To gauge the size of positions in the USD itself, we look at the aggregate of {AUD,EUR,CAD,CHF,GBP,JPY,NZD}. For that aggregate, the long-USD side was worth USD 46.5bn, which is 77% of the 3Y max. That makes long-USD against the aggregate of other currencies the most crowded position. The aggregate short-USD position is worth 16.8bn (34% of 3Y max). The net position was therefore long-USD by 29.7bn—the biggest since 08-Dec-2015. As shown in Figure 4, the net long-USD position has surged over the past two weeks, but the Fed’s (narrow) USD index hasn’t moved higher with all that speculative buying. This disconnect doesn’t mean the USD will collapse, but it does mean that there is a vulnerability if ‘real money’ flows don’t come along to backfill the speculative positions. Figure 3. IMM leveraged funds’ positions by side and currency relative to historical extremes (USDmn)

Figure 4. IMM leveraged funds’ aggregate net position in USD against the 7 currencies in Figure 1 (USDbn)

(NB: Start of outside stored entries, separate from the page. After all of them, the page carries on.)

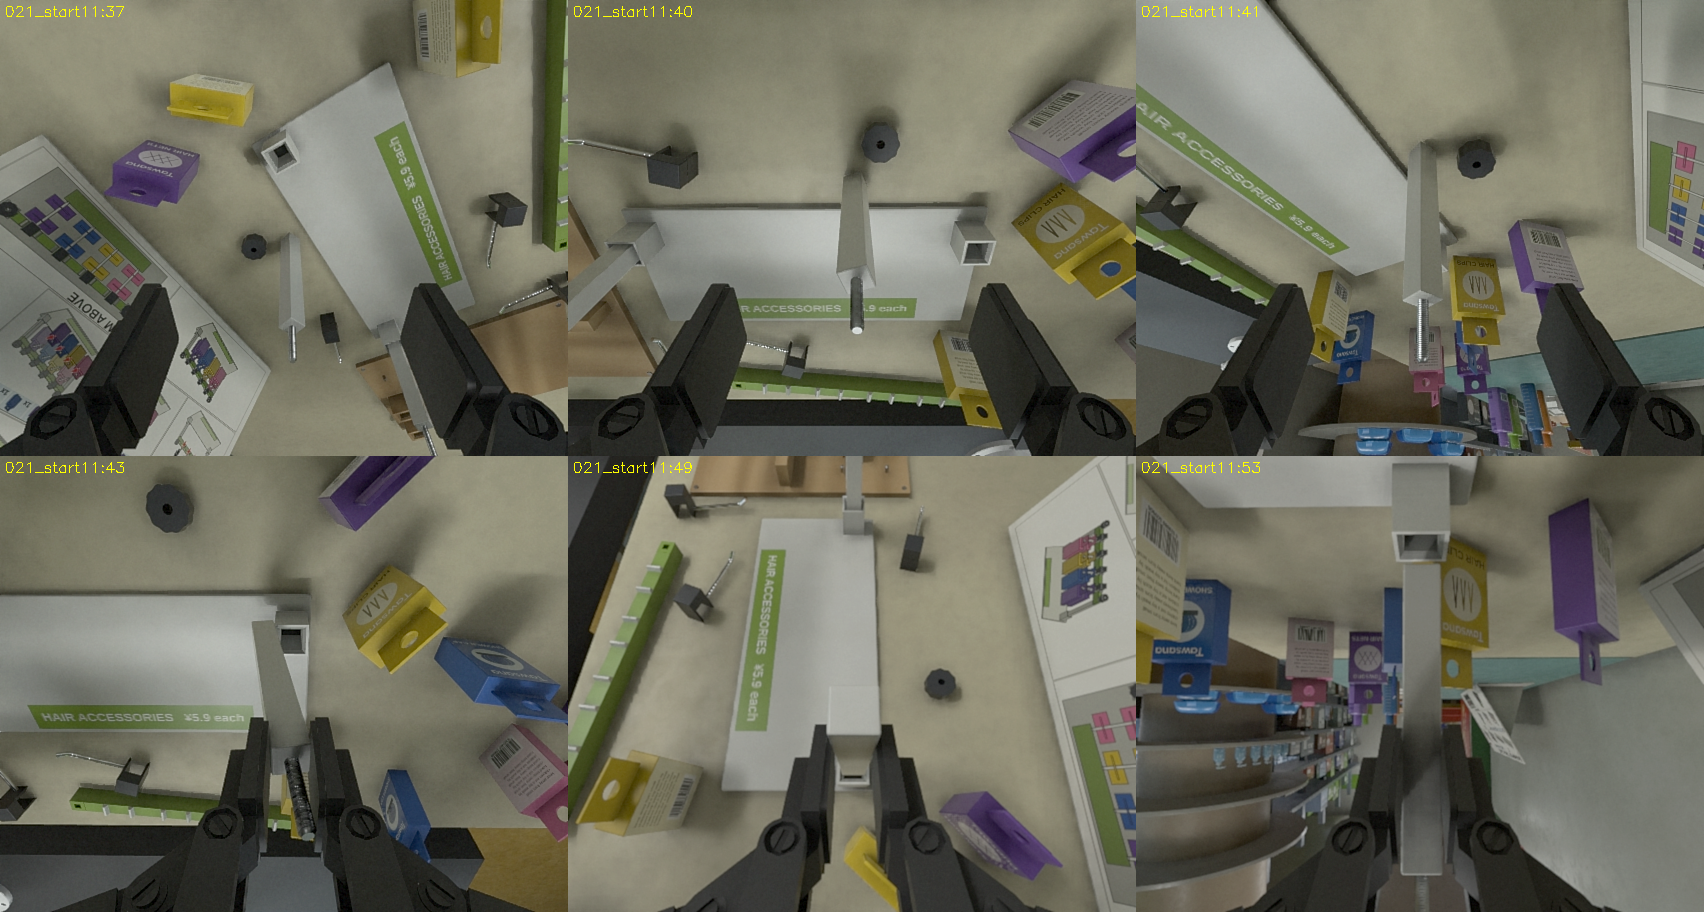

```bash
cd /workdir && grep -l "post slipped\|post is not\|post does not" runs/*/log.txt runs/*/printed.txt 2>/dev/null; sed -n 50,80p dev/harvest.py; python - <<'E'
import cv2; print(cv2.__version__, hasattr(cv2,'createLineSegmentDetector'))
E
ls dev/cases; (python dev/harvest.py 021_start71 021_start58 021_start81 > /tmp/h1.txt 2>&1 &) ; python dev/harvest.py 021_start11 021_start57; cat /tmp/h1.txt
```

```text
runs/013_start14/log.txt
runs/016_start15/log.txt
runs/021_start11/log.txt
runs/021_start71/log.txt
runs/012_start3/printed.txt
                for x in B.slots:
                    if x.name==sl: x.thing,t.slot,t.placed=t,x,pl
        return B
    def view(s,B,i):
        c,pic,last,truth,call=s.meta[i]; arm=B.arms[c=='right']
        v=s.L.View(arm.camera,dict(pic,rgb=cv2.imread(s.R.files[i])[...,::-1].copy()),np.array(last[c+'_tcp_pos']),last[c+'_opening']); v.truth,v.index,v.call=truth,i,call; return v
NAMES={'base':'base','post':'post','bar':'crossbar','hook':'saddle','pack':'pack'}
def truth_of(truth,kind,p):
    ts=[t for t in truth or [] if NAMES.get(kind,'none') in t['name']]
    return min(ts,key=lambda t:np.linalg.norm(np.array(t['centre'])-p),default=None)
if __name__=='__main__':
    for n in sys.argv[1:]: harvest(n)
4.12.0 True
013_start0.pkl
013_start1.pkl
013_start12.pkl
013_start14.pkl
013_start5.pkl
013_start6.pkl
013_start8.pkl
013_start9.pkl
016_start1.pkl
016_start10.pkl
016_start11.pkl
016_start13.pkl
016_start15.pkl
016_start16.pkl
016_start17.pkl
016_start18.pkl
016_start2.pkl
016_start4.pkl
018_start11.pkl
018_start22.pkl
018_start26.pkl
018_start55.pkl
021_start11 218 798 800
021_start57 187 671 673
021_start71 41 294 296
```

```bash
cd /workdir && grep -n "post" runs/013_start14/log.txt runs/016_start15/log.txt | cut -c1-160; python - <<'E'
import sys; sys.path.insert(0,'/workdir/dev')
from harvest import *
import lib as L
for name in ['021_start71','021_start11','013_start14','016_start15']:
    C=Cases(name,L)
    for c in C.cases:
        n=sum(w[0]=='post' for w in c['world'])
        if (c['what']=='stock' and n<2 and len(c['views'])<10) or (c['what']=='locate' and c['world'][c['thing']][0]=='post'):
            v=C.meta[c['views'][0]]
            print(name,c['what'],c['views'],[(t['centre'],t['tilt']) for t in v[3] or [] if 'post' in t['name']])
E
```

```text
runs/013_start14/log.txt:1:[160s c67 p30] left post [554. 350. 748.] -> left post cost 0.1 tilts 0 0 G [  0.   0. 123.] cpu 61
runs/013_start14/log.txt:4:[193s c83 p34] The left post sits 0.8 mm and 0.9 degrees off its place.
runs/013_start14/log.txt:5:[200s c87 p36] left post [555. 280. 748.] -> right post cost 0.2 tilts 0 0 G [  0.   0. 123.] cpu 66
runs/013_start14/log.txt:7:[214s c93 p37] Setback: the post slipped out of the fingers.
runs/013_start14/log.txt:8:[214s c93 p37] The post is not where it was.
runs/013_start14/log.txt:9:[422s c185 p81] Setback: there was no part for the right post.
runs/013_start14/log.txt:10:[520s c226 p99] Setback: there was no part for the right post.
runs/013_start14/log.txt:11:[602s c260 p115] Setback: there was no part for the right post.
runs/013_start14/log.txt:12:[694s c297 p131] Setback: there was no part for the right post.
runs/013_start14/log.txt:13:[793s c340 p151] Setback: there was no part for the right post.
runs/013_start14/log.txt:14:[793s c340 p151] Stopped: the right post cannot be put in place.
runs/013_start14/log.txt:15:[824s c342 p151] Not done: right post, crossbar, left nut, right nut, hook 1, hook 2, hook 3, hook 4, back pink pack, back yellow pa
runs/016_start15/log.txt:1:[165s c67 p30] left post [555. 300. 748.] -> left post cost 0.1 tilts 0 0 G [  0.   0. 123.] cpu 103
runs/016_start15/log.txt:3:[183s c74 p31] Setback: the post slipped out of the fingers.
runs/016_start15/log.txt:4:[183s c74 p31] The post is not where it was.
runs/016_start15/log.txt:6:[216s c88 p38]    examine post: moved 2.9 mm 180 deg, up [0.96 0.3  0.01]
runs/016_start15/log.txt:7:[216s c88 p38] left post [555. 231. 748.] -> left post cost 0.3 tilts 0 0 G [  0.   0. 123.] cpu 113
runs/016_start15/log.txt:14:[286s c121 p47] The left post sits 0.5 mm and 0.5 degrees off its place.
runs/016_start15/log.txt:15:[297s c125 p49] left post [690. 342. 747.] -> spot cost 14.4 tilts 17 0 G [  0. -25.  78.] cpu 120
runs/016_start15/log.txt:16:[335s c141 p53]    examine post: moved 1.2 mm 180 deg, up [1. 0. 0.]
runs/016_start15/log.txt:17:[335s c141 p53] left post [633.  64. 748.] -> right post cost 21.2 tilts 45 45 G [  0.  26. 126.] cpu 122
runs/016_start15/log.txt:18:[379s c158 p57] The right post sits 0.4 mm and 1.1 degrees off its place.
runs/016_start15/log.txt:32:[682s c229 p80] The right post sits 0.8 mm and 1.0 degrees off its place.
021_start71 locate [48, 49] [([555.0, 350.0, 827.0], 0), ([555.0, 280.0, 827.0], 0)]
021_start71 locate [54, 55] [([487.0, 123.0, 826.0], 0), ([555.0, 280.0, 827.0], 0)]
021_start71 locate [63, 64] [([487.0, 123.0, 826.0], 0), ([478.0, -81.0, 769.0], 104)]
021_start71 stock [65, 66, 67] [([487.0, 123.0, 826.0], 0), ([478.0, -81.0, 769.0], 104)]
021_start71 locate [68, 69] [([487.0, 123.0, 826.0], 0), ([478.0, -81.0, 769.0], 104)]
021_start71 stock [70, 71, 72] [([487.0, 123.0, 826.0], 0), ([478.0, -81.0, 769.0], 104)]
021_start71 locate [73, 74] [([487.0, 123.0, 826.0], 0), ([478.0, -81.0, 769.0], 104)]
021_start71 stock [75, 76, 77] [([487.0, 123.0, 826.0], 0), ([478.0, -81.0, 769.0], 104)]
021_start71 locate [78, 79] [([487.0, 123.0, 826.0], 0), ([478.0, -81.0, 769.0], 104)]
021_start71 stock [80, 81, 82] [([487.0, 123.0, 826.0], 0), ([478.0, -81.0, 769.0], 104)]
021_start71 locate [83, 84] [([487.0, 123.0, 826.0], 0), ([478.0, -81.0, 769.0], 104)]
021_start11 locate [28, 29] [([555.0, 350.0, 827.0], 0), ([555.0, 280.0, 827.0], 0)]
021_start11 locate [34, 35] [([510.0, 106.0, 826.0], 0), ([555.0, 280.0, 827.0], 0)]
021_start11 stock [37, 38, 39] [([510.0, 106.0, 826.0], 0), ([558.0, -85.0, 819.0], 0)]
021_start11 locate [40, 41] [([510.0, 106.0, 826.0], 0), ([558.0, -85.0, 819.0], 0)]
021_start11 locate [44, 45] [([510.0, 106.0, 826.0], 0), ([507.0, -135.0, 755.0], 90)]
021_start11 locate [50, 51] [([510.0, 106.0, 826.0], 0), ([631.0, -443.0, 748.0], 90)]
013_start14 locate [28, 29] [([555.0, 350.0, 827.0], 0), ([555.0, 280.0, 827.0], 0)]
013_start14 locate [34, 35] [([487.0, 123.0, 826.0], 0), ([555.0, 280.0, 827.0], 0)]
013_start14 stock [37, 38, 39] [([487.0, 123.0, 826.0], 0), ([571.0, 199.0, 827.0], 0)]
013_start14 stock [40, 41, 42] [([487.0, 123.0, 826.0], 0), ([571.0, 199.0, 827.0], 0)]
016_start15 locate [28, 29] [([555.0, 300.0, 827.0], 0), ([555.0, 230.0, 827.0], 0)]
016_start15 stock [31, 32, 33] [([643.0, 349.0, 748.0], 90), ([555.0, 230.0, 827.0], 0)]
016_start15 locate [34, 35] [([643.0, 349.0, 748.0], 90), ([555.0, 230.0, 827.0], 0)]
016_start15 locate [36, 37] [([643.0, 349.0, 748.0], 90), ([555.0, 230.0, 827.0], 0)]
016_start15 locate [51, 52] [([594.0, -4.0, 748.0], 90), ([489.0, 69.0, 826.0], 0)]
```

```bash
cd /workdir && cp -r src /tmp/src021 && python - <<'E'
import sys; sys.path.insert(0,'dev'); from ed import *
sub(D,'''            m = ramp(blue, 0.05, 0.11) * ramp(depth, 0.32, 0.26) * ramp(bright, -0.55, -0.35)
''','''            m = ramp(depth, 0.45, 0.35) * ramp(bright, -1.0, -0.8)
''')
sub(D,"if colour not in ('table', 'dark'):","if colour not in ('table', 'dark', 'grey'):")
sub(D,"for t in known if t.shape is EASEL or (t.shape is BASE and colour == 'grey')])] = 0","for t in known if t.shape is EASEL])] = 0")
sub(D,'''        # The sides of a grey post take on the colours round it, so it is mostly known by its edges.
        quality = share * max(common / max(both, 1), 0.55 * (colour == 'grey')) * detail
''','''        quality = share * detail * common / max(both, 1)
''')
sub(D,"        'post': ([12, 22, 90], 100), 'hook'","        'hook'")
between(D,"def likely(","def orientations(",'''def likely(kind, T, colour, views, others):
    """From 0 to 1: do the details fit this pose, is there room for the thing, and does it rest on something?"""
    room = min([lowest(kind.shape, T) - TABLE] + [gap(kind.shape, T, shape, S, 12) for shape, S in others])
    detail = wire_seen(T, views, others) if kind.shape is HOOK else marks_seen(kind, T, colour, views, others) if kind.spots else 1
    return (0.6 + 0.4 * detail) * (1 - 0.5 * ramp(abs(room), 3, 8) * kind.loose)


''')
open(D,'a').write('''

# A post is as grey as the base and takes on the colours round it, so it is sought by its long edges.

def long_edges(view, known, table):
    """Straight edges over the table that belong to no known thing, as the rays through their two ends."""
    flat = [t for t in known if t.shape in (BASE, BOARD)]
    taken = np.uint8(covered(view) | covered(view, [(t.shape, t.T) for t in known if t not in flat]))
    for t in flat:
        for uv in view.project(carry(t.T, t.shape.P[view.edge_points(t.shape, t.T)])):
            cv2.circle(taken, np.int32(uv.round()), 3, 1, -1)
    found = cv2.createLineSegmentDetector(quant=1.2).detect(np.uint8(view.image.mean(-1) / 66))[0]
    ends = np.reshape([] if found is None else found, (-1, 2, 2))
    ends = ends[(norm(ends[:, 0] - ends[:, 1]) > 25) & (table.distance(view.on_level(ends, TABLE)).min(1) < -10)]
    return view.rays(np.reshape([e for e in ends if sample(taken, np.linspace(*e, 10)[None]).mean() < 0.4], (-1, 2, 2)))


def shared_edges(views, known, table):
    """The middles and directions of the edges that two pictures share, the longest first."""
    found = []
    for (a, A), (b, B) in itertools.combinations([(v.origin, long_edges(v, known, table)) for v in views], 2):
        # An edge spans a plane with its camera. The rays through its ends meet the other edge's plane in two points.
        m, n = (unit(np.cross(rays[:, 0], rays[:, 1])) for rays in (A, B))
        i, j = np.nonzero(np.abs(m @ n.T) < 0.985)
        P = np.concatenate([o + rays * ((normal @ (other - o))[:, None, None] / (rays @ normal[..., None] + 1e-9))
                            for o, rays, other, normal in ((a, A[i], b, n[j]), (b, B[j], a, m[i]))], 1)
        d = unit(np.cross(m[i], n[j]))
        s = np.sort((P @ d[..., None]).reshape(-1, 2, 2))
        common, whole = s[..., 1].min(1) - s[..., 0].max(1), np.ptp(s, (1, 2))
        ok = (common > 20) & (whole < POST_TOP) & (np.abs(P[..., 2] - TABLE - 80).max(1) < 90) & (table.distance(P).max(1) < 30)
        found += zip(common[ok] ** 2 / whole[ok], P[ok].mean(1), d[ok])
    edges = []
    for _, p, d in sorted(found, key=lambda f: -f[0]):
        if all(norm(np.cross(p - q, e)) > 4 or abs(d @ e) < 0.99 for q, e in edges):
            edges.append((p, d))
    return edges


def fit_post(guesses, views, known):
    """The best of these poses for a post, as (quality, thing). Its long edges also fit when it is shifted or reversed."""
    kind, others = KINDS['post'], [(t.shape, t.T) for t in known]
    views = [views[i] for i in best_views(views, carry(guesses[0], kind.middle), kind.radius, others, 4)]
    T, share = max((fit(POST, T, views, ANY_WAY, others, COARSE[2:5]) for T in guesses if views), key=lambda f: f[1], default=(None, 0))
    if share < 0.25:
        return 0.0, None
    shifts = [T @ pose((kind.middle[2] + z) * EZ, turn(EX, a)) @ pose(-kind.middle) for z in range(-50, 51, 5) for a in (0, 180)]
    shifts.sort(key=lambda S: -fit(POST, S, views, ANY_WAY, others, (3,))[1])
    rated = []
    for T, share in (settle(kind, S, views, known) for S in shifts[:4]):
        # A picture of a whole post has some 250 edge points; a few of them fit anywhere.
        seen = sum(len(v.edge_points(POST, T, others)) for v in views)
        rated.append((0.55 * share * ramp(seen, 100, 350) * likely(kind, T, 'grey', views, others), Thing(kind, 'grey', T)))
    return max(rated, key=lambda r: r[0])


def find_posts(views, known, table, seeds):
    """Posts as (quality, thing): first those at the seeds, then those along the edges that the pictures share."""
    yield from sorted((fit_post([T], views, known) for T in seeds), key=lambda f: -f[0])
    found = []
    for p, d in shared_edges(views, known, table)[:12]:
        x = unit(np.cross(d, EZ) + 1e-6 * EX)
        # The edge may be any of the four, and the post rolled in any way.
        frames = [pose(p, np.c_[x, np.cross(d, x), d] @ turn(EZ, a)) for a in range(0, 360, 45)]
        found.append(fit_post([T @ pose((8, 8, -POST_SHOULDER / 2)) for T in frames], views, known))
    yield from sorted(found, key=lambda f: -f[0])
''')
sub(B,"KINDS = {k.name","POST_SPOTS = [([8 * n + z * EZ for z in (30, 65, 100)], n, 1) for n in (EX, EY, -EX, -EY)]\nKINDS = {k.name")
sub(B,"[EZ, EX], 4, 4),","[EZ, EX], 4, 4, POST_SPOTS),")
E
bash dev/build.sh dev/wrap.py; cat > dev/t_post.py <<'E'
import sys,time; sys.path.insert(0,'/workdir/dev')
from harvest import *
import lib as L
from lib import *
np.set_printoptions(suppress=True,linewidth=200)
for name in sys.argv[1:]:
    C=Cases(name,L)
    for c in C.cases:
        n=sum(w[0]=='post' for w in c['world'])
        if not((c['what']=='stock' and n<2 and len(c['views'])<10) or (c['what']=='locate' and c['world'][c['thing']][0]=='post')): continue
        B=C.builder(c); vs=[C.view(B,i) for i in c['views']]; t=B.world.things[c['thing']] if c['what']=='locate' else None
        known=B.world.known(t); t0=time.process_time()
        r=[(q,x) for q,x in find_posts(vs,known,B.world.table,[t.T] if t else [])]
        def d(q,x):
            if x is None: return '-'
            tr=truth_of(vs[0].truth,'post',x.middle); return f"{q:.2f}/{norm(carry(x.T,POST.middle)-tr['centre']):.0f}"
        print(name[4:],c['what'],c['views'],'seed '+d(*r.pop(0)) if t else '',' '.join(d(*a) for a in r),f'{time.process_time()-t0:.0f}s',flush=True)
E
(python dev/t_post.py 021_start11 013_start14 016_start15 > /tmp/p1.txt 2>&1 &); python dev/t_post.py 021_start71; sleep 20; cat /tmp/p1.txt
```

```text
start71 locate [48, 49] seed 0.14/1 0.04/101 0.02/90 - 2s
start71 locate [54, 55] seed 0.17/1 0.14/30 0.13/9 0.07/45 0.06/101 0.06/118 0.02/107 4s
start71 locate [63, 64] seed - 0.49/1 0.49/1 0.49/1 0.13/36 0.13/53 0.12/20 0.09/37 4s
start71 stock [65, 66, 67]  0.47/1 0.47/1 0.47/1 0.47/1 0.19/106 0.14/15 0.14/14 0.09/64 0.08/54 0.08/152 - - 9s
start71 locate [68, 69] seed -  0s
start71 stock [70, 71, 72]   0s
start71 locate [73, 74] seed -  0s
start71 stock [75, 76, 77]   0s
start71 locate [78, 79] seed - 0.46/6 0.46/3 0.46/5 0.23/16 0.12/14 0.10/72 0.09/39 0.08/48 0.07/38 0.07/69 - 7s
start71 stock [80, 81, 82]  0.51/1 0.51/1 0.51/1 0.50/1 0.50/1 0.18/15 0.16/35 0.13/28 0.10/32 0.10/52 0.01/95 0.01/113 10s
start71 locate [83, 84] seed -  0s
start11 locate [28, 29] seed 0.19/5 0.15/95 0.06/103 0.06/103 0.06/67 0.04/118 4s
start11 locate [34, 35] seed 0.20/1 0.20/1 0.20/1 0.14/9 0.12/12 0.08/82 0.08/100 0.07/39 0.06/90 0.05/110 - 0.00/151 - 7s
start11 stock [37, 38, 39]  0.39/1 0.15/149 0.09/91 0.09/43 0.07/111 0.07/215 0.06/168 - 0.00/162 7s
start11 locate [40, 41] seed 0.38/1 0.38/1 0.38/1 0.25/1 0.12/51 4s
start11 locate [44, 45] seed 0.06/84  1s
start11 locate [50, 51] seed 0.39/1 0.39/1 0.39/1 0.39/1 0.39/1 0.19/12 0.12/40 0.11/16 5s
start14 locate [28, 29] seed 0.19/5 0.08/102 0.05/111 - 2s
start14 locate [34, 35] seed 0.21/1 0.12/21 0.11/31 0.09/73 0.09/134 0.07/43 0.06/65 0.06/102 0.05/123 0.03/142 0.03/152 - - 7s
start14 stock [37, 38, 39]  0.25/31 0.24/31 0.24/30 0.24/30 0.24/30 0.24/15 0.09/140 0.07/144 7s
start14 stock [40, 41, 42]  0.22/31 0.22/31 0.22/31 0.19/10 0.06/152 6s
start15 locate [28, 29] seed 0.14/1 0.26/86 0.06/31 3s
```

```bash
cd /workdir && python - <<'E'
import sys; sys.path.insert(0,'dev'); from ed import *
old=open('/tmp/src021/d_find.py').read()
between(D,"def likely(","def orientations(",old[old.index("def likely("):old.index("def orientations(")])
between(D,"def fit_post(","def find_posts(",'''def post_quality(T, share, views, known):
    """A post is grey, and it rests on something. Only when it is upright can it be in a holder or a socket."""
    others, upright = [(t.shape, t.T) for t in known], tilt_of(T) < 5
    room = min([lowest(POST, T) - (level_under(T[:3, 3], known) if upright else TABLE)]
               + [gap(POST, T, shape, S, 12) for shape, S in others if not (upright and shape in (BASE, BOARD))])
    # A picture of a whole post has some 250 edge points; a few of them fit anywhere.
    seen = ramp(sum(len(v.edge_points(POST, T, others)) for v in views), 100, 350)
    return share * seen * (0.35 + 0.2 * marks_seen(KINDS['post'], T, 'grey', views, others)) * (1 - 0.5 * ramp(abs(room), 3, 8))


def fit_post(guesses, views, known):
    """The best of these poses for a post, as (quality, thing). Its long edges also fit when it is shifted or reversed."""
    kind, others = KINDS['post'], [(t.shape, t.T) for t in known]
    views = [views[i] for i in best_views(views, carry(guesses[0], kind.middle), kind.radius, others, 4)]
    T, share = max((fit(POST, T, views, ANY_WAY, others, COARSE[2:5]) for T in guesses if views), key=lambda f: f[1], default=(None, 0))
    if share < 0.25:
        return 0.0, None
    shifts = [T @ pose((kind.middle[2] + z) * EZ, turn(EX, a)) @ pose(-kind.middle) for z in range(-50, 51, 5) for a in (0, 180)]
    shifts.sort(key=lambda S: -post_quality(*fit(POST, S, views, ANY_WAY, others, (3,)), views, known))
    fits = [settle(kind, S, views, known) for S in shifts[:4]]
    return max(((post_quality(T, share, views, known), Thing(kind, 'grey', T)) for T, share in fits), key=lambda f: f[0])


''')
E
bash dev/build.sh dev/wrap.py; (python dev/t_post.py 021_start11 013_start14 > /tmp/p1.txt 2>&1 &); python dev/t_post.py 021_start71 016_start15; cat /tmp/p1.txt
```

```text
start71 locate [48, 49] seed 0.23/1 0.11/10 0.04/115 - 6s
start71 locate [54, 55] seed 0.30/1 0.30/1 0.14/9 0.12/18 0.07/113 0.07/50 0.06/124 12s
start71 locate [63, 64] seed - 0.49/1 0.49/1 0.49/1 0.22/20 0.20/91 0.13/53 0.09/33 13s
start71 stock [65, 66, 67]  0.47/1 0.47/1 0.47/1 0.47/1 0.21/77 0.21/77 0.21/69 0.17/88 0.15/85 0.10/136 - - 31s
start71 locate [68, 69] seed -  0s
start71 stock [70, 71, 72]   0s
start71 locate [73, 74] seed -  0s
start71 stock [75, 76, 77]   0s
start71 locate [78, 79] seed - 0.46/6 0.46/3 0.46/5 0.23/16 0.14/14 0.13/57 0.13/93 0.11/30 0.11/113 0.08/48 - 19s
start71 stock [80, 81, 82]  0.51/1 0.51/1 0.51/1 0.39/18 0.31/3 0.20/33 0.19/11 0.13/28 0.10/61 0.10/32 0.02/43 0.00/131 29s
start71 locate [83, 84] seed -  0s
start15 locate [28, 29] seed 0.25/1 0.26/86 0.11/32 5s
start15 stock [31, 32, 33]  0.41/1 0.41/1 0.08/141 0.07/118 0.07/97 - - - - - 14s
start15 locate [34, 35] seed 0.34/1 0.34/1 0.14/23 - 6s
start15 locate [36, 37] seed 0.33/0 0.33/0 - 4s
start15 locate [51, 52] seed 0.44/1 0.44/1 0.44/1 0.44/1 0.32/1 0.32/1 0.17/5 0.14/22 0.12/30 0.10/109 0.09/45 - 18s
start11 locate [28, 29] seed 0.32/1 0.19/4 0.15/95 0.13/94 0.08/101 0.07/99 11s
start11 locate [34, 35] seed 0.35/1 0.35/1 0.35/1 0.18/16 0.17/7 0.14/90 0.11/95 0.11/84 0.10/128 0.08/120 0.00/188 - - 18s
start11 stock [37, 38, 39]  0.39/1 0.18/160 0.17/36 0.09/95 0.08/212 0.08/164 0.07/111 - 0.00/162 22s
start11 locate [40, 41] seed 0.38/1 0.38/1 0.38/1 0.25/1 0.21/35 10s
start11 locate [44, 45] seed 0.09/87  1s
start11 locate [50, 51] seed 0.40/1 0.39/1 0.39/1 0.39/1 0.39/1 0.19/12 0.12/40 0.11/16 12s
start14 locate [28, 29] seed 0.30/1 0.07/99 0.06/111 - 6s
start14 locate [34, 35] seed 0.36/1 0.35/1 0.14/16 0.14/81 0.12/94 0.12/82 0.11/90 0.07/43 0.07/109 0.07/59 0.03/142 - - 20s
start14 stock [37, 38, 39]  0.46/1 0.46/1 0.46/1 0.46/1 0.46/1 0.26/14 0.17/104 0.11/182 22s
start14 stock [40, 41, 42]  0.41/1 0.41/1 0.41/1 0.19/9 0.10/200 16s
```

Sources: CFTC, Bloomberg, BMO FX Strategy

Sources: CFTC, Bloomberg, BMO FX Strategy

Big dollar deliberations There continue to be two main factors driving the US dollar. The first is expectations regarding Fed policy. Those expectations have been relatively static over the past two weeks, with markets continuing to price in slightly more than two hikes in 2017 vs the three hikes that were communicated in the December FOMC. We think it is unlikely that Fed-speak closes that gap this week, but it’s not impossible. There are six Fed speakers on the docket this week, including Chair Yellen on Thursday. We look for Fed hawkishness to continue to support the USD and keep any dips shallow. We would generally be USD buyers on dips, despite the risk of further positioning squeezes. The other factor that is in the background for the USD is the political transition and outlook for new tax policies such as a VAT-like ‘border tax’ on foreign goods and a reduced taxation window for unrepatriated overseas earnings. The former of those two policies seems to be getting the most airplay with key powerbrokers in Congress at present. We would view news that raises the likelihood of either tax reform being enacted as unquestionably USD positive. Markets have been left to sit long-USD while wondering if and when news to support their rising-USD thesis will emerge. We don’t think it’s this week. The way things look right now, corporate tax reform is unlikely to hit the Congressional agenda until roughly April.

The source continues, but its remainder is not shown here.